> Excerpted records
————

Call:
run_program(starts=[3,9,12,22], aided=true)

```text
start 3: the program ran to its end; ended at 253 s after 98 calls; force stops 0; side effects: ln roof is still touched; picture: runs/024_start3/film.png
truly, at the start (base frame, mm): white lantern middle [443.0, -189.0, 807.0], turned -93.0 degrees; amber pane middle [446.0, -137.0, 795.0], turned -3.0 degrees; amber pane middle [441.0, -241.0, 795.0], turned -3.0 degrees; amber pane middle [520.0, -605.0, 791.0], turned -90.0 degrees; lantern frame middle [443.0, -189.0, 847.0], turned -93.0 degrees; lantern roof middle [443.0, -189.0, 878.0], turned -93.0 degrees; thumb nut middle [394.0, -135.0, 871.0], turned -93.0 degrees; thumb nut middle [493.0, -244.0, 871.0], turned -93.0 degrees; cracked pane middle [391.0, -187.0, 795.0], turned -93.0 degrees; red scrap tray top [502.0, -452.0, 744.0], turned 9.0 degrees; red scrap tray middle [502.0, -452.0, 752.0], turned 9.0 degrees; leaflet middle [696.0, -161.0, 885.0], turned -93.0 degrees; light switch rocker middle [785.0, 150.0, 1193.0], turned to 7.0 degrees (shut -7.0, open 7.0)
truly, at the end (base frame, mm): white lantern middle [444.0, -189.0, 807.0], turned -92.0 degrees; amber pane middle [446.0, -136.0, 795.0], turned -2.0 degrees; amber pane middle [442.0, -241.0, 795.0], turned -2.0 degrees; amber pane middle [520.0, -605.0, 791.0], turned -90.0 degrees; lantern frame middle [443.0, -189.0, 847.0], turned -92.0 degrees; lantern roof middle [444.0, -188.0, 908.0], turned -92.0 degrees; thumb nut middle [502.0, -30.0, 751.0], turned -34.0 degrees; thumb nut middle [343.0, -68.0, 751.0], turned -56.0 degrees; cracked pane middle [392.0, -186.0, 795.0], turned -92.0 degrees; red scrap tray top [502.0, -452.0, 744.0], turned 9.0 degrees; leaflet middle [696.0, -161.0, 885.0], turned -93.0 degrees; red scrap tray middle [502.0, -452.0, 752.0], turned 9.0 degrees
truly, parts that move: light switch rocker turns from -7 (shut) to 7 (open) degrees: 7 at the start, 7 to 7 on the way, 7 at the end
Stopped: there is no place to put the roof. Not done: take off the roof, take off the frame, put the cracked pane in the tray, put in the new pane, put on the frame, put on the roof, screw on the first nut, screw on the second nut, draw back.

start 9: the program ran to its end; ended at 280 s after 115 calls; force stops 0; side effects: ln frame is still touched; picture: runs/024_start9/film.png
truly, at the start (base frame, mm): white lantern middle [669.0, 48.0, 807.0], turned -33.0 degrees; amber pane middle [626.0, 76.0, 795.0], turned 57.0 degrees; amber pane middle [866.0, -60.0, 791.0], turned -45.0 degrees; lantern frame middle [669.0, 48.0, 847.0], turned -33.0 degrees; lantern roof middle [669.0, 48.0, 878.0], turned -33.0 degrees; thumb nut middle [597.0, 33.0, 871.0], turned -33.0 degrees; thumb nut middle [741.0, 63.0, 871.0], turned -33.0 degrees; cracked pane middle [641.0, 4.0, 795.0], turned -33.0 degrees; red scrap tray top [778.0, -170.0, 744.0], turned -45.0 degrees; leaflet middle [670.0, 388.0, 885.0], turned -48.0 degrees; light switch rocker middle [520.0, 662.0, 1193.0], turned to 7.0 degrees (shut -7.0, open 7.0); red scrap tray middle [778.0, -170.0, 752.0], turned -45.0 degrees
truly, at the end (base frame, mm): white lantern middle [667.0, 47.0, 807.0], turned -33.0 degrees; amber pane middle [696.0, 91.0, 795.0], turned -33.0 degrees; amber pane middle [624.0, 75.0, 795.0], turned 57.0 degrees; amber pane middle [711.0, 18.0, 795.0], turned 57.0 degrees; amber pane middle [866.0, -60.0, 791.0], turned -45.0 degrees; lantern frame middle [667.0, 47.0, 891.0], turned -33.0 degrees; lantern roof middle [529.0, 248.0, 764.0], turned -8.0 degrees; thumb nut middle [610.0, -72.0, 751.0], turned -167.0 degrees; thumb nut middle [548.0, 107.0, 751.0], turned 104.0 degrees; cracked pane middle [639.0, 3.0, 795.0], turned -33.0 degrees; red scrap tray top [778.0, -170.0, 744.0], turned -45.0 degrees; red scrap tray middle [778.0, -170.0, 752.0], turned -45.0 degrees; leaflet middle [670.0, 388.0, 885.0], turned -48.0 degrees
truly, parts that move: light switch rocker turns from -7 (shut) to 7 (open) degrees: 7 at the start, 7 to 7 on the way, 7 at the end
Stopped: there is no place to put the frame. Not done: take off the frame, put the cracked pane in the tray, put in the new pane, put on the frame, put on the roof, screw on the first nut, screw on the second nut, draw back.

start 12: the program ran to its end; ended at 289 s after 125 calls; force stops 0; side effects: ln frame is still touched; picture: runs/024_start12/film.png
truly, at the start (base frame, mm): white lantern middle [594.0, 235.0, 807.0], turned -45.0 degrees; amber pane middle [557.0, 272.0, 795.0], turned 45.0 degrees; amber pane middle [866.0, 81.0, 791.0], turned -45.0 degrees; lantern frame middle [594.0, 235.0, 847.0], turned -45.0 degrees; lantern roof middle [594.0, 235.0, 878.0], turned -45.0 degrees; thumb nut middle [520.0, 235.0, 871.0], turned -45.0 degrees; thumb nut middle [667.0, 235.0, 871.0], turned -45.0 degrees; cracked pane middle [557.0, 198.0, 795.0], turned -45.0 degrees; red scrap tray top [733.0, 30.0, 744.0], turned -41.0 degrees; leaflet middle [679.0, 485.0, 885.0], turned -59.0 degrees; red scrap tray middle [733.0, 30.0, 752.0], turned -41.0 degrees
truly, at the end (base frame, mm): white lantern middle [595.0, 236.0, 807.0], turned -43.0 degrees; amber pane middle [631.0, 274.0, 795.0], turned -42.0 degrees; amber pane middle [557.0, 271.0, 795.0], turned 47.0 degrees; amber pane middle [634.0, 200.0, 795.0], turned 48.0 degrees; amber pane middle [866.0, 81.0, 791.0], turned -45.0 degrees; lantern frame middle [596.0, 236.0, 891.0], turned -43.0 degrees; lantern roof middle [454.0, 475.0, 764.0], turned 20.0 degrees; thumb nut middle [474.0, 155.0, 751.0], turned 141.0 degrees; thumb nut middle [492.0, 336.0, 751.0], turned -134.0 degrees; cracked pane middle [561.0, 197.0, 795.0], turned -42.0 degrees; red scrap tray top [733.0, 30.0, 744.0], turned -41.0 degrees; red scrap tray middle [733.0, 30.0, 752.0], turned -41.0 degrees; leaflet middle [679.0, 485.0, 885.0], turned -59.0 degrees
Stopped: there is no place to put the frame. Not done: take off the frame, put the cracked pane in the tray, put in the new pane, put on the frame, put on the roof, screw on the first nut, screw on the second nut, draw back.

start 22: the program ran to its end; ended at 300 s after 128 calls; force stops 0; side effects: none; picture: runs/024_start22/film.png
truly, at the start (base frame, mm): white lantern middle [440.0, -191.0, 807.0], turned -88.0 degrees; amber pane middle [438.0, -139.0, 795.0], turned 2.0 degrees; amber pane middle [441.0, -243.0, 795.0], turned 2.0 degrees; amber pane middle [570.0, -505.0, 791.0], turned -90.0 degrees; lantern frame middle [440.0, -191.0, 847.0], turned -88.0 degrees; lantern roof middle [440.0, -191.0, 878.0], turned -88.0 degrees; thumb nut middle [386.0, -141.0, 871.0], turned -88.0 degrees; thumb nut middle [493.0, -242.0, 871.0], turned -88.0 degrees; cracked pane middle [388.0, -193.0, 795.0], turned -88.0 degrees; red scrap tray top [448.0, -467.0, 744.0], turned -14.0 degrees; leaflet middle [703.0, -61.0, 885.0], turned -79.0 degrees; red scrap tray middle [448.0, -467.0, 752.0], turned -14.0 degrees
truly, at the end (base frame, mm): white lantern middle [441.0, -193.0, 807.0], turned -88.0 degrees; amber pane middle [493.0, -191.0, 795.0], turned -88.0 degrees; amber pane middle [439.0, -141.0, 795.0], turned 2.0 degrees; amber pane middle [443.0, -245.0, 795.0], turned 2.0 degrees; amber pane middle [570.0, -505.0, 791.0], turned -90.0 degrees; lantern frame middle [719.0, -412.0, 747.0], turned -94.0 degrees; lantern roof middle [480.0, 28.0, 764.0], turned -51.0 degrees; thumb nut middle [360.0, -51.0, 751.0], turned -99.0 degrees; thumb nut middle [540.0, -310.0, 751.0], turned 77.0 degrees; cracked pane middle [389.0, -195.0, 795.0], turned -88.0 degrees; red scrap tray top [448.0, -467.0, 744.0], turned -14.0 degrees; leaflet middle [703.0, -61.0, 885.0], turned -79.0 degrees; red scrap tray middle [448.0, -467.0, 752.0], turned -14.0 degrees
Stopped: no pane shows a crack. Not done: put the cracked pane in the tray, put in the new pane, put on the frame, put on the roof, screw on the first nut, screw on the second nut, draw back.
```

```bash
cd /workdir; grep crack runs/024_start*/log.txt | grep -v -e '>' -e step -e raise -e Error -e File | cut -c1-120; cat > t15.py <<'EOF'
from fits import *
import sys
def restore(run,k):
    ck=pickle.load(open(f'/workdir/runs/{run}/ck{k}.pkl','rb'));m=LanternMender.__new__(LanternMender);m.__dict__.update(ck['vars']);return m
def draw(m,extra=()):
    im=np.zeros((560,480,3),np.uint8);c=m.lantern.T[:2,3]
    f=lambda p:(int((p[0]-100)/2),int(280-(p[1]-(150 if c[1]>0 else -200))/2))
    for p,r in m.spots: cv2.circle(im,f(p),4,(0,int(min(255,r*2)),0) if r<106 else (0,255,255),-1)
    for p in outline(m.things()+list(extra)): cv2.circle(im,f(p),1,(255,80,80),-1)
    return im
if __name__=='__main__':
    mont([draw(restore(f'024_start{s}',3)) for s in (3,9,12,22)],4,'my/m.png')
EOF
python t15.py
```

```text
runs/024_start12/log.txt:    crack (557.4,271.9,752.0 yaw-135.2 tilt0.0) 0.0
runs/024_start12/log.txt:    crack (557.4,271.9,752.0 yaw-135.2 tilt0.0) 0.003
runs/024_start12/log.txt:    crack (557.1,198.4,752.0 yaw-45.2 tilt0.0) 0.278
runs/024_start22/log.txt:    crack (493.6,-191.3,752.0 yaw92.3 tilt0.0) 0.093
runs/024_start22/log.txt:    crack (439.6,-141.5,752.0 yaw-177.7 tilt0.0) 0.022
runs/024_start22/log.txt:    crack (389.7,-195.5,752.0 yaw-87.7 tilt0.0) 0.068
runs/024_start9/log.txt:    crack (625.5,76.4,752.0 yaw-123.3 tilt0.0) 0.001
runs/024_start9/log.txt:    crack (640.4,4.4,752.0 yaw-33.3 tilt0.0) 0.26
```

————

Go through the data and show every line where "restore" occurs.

def restore(run,k):
    mont([draw(restore(f'024_start{s}',3)) for s in (3,9,12,22)],4,'my/m.png')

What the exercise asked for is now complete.